Edwards believes that Hefner’s evolutionary insights genuinely illuminate the human condition and the Christian understanding of concupiscence. He argues, however, that discrepancy and fallibility are not in themselves sin. Instead, following Rahner, he distinguishes between the disorder of sin and the disorder that is intrinsic to being human. The former comes from our rejecting God. The latter results from our being both spiritually and bodily finite; it is a form of concupiscence that is morally neutral and not in itself sinful. Our existential state is constituted by both disorders. Edwards finds Hefner’s insight as bearing on our natural, but not our sinful, disorder: the structure of the human, though a fallible symbiosis of genes and culture, is not in itself sin. In addition, Edwards suggests that our genetic inheritance can carry messages essential for human life while culture and religion can carry messages of evil. This means that selfishness and sin cannot be identified strictly with our biological side, and unselfish behavior cannot be identified entirely with our cultural side.

With regard to grace, Edwards writes that, while altruism is a radical dimension of divine and human love, it does not express the ultimate vision of that love. Indeed, indiscriminate calls to altruism and self-sacrifice can function to maintain oppression, as feminist theologians have stressed. Moreover, in a trinitarian doctrine of God, love is revealed most radically in mutual, equal, and ecstatic friendship. So, though Hefner sees altruistic love as holding the status of a cosmological and ontological principle, Edwards sees persons-in-mutual-relations as having this status. Drawing on the writings of John Zizioulas, Walter Kasper, and Catherine Mowry LaCugna, Edwards suggests that if the essence of God is relational and if everything that is springs from persons-in-relation, then this points towards an ontology which he calls “being-in- relation.” Moreover, such an ontology is partially congruent with evolutionary biology, including its stress on cooperative, coadaptive, symbiotic, and ecological relations. Contrary to Theissen and McFague who tend to oppose natural selection and the Gospel, Edwards wants the “Christic paradigm” to view God as continuously creating through the processes of evolution.

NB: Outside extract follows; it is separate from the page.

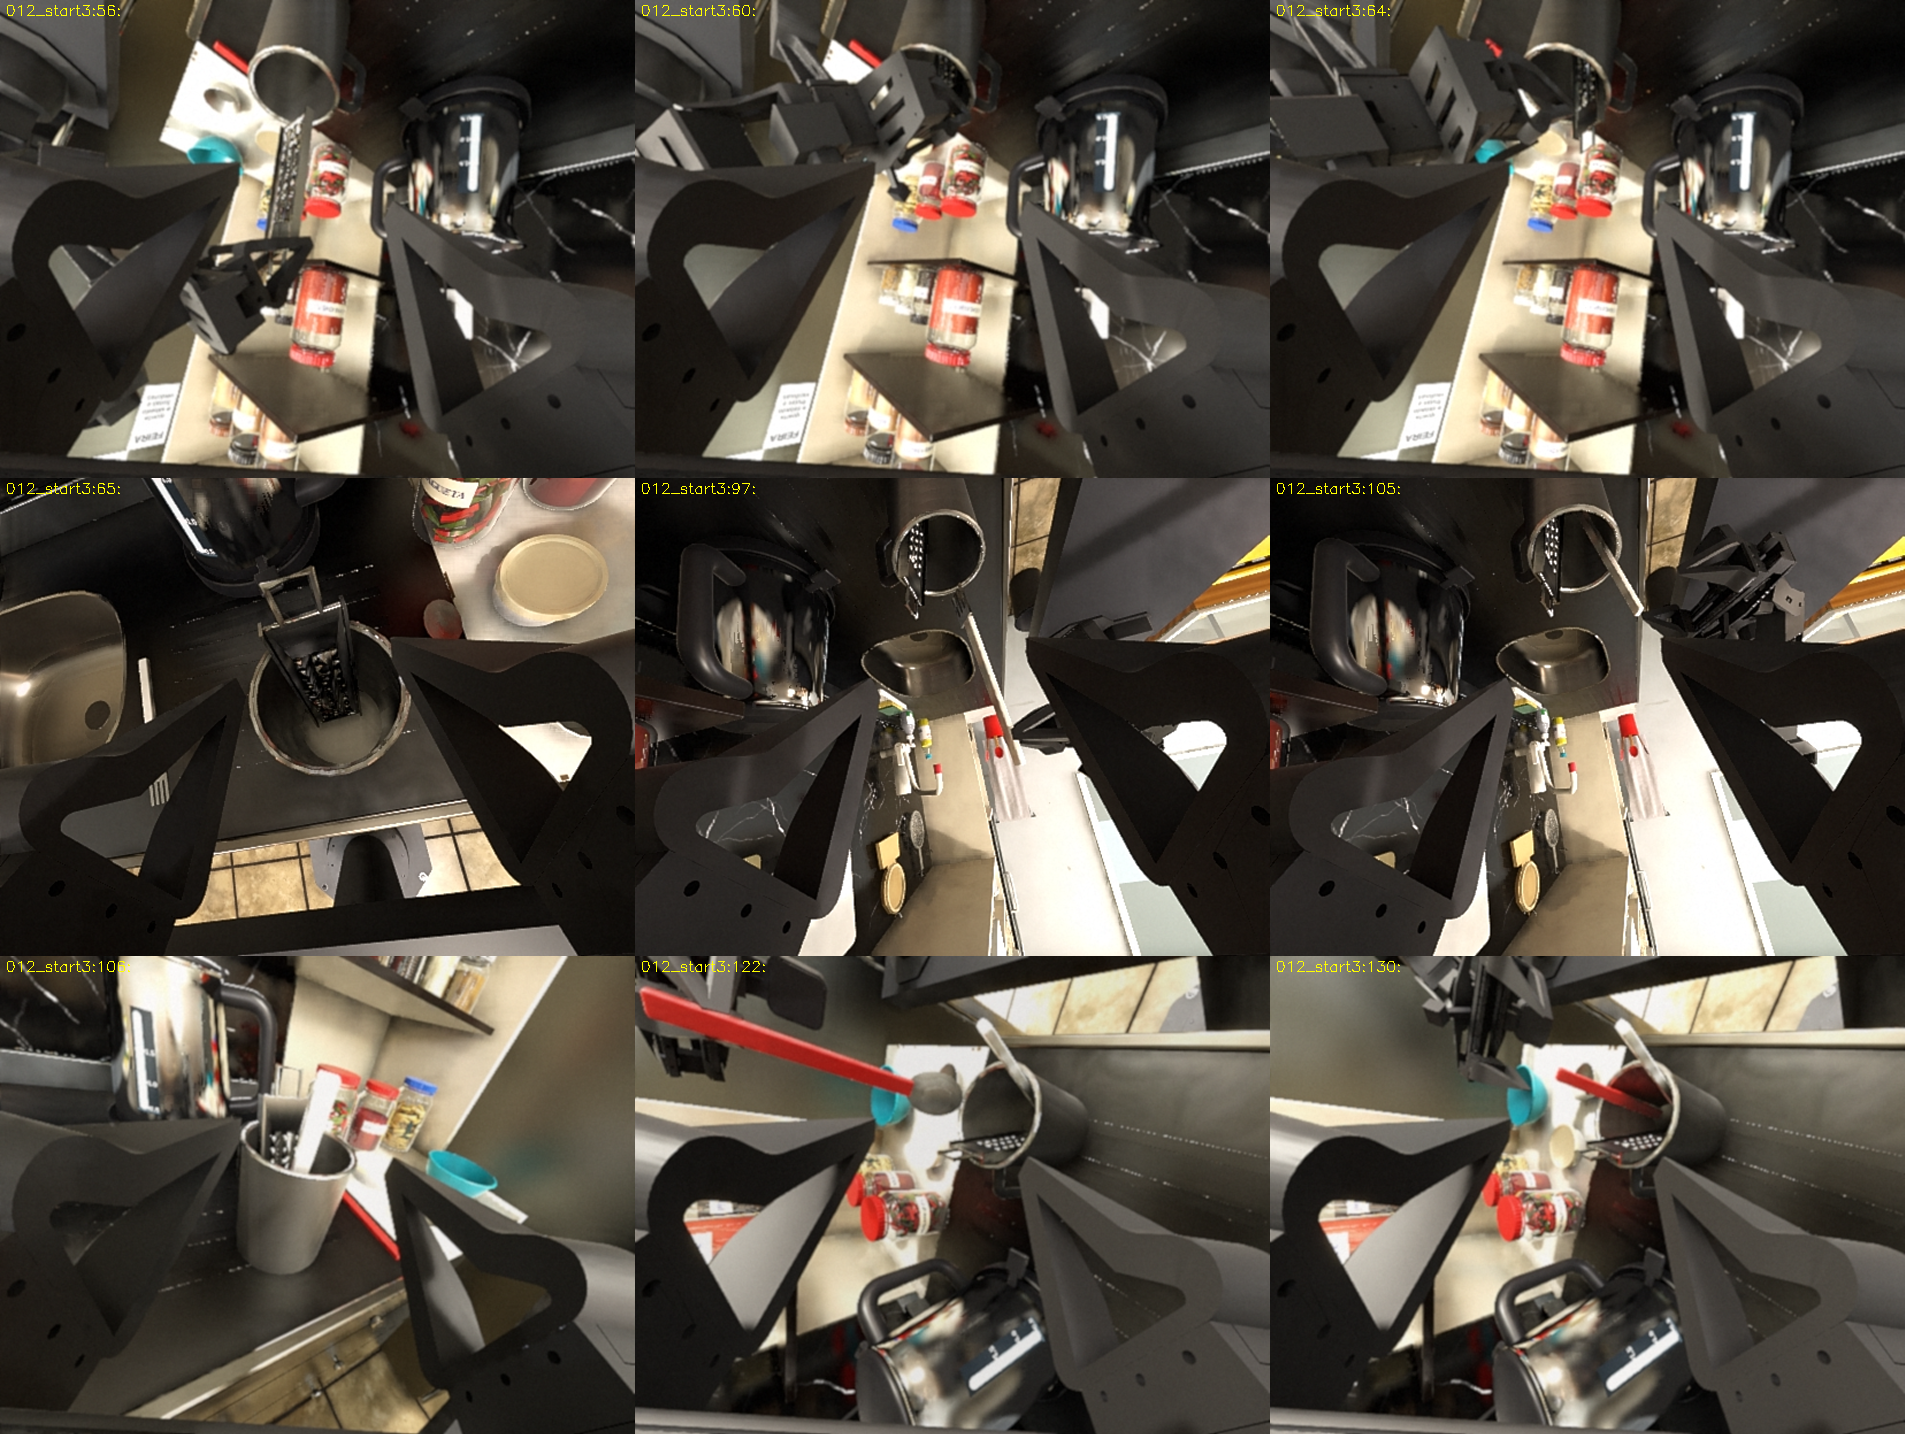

Still the struggle and pain of evolution leads Edwards to face the challenge of theodicy. Following Thomas Tracy, he first suggests that natural selection needs to be considered in non- anthropomorphic and non-moral terms as an objective process in nature, like nucleosynthesis in stars. Theodicy is no more intense a problem for natural selection than it is to all such processes, including death when understood as essential to evolution and life. The trinitarian God who creates through natural selection needs to be understood not only as relational but also as freely accepting the limitations found in loving relationships with creatures. The Incarnation and the Cross point to a conception of God related to natural selection through unthinkable vulnerability and self-limitation. The God of natural selection is thus the liberating, healing, and inclusive God of Jesus. This God is engaged with and suffers with creation; at the same time, creatures participate in God’s being and trinitarian relationships.